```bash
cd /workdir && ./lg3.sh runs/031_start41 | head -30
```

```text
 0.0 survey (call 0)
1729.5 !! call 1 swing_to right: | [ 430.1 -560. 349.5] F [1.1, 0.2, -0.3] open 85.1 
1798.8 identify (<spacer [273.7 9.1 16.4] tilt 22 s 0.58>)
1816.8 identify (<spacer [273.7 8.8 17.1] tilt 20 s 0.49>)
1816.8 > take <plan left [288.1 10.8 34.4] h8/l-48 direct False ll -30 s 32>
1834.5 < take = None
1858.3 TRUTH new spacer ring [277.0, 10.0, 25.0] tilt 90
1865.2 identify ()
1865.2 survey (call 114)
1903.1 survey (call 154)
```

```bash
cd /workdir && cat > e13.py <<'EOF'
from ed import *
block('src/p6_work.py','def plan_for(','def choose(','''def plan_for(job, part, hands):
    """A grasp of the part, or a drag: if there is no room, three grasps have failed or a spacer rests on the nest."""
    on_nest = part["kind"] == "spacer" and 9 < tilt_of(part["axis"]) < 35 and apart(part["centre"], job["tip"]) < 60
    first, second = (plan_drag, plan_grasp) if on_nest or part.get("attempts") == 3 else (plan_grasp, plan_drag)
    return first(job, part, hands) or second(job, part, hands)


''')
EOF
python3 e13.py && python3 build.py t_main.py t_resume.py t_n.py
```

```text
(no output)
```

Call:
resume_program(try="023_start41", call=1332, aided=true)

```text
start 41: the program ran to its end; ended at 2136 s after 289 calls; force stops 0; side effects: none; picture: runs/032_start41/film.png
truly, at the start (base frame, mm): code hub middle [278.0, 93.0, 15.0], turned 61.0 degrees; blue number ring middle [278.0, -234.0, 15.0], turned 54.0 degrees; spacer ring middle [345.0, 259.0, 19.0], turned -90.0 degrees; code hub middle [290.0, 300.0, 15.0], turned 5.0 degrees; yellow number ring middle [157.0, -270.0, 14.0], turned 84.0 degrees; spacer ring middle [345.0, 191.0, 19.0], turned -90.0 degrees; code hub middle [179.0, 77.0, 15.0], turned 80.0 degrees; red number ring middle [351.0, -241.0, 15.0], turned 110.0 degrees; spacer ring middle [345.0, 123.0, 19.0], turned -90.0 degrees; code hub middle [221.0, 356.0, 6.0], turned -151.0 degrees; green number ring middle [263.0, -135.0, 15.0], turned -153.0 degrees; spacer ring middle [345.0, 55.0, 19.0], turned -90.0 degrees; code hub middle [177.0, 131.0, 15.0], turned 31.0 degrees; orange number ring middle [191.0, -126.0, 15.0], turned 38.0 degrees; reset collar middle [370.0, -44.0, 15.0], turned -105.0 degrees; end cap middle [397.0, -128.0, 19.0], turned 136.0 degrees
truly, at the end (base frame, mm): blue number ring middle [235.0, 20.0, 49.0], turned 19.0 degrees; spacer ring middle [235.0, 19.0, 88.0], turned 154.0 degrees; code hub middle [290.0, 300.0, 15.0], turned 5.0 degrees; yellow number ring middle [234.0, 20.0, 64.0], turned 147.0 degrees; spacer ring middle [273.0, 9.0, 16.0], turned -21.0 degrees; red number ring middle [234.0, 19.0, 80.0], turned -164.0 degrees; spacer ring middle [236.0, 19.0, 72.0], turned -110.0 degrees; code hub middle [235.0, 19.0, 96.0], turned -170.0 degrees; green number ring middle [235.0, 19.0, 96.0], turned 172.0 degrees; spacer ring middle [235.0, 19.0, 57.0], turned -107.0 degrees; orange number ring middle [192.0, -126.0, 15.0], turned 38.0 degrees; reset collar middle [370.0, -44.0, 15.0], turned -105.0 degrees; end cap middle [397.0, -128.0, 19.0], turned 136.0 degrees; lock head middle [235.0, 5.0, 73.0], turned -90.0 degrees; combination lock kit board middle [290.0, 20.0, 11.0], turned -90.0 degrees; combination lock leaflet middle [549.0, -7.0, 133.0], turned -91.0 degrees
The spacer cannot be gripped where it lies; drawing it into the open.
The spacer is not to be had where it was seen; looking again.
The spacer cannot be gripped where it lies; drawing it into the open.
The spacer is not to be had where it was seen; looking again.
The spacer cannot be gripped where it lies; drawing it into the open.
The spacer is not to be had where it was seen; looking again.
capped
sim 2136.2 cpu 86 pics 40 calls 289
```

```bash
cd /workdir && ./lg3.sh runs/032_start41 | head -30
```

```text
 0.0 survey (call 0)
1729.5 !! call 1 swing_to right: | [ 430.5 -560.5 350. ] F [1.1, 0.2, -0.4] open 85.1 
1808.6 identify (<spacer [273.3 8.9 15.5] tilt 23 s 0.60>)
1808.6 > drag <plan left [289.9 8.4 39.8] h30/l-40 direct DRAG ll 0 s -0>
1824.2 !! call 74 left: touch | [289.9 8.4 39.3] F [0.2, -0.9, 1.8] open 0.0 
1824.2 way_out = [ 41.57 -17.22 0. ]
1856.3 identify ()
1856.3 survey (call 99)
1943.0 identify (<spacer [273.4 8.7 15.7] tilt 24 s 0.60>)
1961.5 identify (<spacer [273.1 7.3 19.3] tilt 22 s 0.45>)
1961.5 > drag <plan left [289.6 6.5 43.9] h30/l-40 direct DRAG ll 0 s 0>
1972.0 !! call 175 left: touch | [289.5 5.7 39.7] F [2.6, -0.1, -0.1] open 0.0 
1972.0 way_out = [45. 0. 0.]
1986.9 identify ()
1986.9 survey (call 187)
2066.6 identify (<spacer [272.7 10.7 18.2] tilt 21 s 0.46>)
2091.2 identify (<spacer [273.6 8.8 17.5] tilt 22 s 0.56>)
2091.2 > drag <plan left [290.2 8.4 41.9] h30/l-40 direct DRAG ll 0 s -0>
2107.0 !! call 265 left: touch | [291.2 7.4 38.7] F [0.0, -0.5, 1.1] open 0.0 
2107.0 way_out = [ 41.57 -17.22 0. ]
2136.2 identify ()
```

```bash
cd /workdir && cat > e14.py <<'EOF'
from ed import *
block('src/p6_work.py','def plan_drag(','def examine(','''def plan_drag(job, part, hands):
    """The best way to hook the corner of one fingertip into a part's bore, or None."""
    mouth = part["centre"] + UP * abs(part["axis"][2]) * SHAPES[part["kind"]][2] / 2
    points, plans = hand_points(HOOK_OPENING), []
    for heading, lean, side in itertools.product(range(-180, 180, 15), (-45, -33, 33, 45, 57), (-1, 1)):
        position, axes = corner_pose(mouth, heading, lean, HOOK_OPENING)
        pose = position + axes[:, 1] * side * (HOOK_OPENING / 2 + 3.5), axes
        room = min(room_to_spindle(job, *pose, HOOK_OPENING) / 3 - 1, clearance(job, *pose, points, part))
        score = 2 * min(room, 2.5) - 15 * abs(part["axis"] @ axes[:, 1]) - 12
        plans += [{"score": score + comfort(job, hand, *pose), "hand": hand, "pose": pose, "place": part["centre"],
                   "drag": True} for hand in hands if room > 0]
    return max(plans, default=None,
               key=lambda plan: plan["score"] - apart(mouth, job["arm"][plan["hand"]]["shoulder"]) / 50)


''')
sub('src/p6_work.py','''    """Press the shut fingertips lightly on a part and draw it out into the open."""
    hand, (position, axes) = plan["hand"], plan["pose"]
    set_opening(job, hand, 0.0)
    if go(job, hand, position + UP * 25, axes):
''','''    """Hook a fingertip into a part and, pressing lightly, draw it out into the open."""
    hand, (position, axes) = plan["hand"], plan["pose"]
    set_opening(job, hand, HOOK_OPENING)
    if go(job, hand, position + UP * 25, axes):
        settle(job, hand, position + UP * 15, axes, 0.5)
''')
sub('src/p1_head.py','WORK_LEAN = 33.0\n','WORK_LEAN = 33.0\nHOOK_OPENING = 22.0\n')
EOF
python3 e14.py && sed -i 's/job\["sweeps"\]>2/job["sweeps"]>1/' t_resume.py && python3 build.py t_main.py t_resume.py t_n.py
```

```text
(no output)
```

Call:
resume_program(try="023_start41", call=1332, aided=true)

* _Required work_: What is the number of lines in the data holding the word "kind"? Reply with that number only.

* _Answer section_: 2